Austin Davis among officials, activists calling for voters to elect gun reform candidates | Pittsburgh City Paper

Austin Davis among officials, activists calling for voters to elect gun reform candidates

click to enlarge Austin Davis among officials, activists calling for voters to elect gun reform candidates
Penn Capital-Star Photo: Peter Hall
Democratic lieutenant governor nominee Austin Davis at a rally for gun reform candidates on Sept. 27, 2022.

In a Pennsylvania city once ranked among the most violent in the nation, Democratically elected officials and gun-crime activists gathered Tuesday to call on voters to “vote like their lives depend on it” to elect candidates who support gun reform and anti-violence initiatives.

Delaware County District Attorney Jack Stollsteimer said that when he became the first Democrat elected to his office in 2019, he set out to tackle gun violence in Chester, a former shipbuilding town on the Delaware River blighted by decades of disinvestment.

Stollsteimer said he reached out to U.S. Rep. Mary Gay Scanlon (D-5th District) and Attorney General Josh Shapiro, now the Democratic nominee for governor. They worked with local elected officials and anti-violence activists to create a local partnership for safe neighborhoods. 

Through that effort and other programs such as federal grants for violence interrupters and a countywide mental health crisis mobile unit, the number of gun homicides in Chester declined 44% by October 2021, Stollsteimer said.

“Nobody deserves to have to bury their child anywhere in Delaware County, particularly in this city,” Stollsteimer said. “And we’re going to do every single thing we can to make it stop. It’s all about collaborations. … It’s all about us all working together.”

The rally, organized by the anti-gun violence group Giffords, came as the statewide races for U.S. Senate, governor, and lieutenant governor near the final month before  Election Day. Giffords is named for former Congresswoman Gabrielle Giffords, who was shot at an event with constituents in 2011. 

Speakers included Democratic lieutenant governor nominee Austin Davis; Scanlon, who is running for reelection; U.S. Rep. Madeleine Dean (D-4th District); and Montgomery County Board of Commissioners Chairperson Dr. Val Arkoosh; state Rep. Malcolm Kenyatta (D-Philadelphia); and Emilio Buitrago, a member of the Pennsylvania Commission on Latino Affairs.

Oz has gone after Democratic U.S. Senate nominee John Fetterman for his record on the state pardons board and for his record on crime as mayor of Braddock, Allegheny County. Mastriano, a state senator from Franklin County, has painted Shapiro as a soft-on-crime prosecutor who failed to intervene in the gun violence epidemic in Philadelphia.

But Robin Lloyd, managing director at Giffords, said Mastriano, who has supported legislation to allow people to carry concealed firearms without a permit, would take Pennsylvania backward. And Oz has styled himself as pro-gun while disavowing earlier support for gun control.

“It’s clear that Dr.
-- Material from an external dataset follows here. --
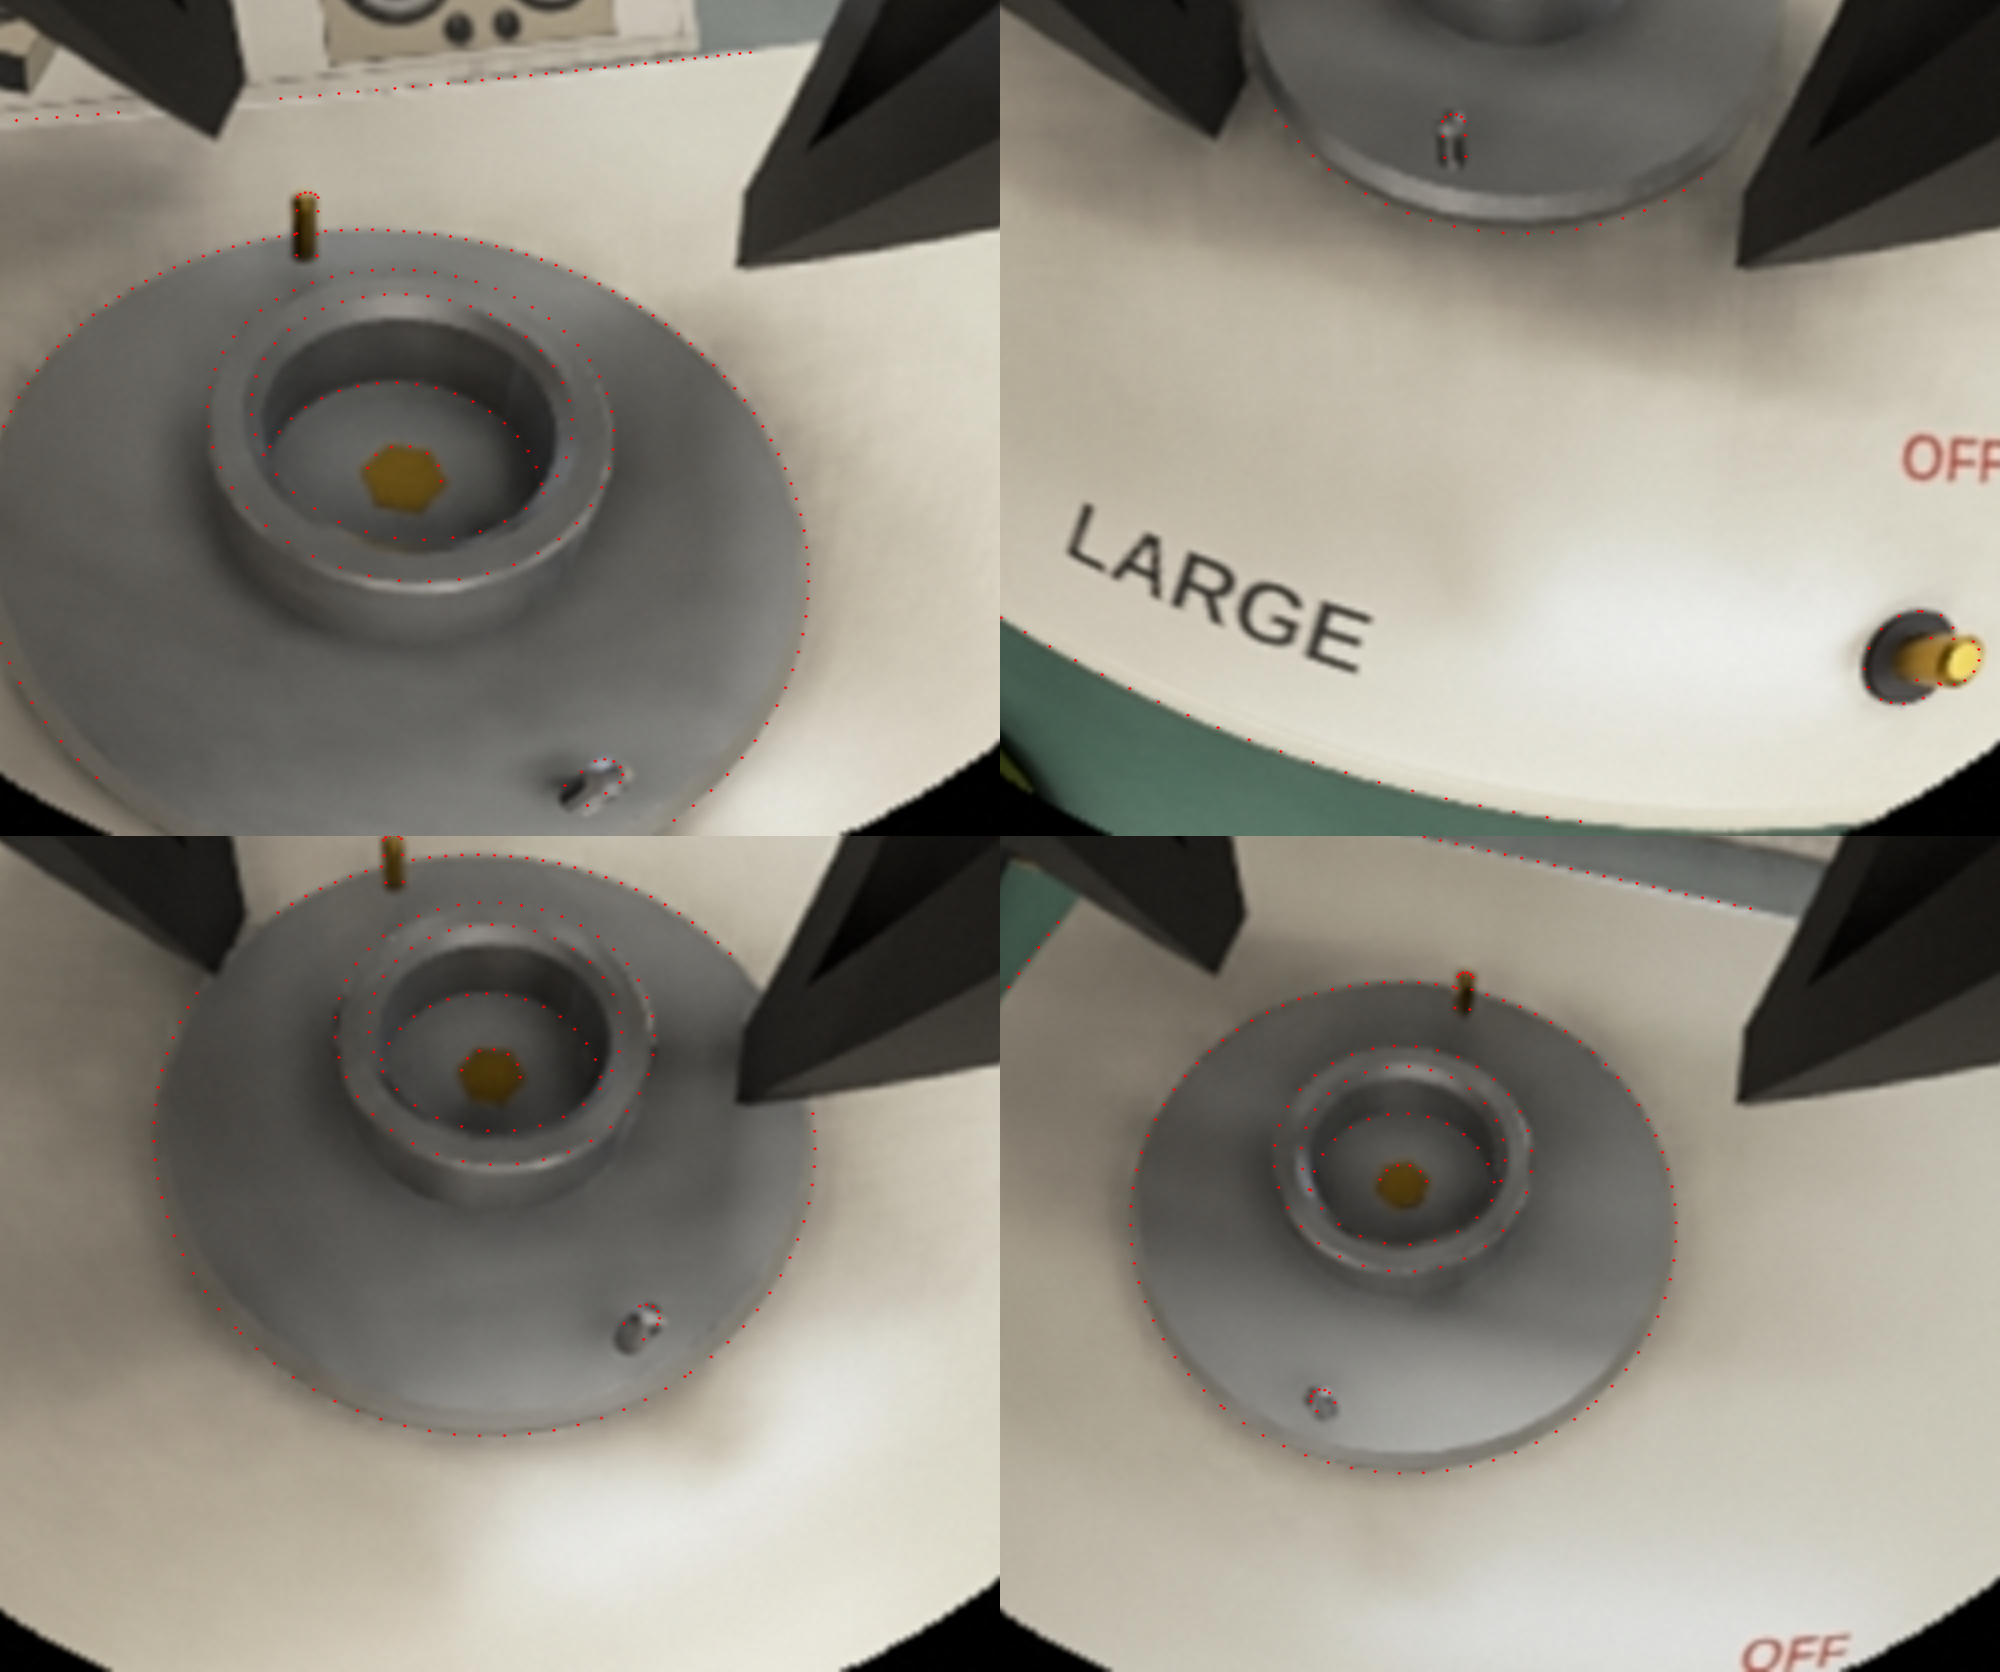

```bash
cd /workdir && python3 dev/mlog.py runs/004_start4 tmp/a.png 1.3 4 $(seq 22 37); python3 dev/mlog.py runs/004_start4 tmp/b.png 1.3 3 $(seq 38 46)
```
Oz will say anything to get elected while standing for nothing,” Lloyd said.

Davis spoke about the shooting two doors down from where he grew up in McKeesport, Allegheny County, when he was 16. It inspired him to form an anti-violence group when he was in high school and later become involved in government. 

“From high school to the state House of Representatives, I’ve fought every single day to reduce gun violence. And I want to say the issue of gun violence is not just an urban problem, it is a Pennsylvania problem,” Davis, a state representative from Allegheny County, said.

He noted that on Saturday, three people, including two teens, were shot at the Kennywood amusement park in the Pittsburgh suburb of West Mifflin, part of Davis’ district.

Davis said he and Shapiro would take on not only gun violence but work to address the root causes of violence by improving access to education and good-paying jobs.

Davis said he would also work to close the loophole that allows ghost guns, which don’t require a background check and can’t be traced; require universal background checks; allow courts to order guns to be taken from people who pose a serious threat to themselves or others, and improve access to mental health care by putting counselors in school and removing barriers to telehealth.

“Our next governor will have an immense amount of power to bring people together and invest in our safety, or quite frankly, to drive us further apart and to be beholden to the gun lobby. The choice is clear,” Davis said.

Carol Kazeem, a Democratic candidate for the state House seat in Chester, told the crowd she has lost family members to gun violence and works as a violence interrupter in the city. While she and her colleagues have endured the risk and weathered the heartbreak of their work, they do it because every life is worth saving, Kazeem said.

But the lack of action has become deeply frustrating, Kazeem said.

“We cannot, nor we will not normalize burying our children,” Kazeem said, adding that votes for Shapiro, Davis and Scanlon would end the inaction. “We need to make sure that we elect them, because those are the individuals that will make sure that they establish gun safety culture.”


Peter Hall is a senior reporter at the Pennsylvania Capital-Star, where this story first appeared.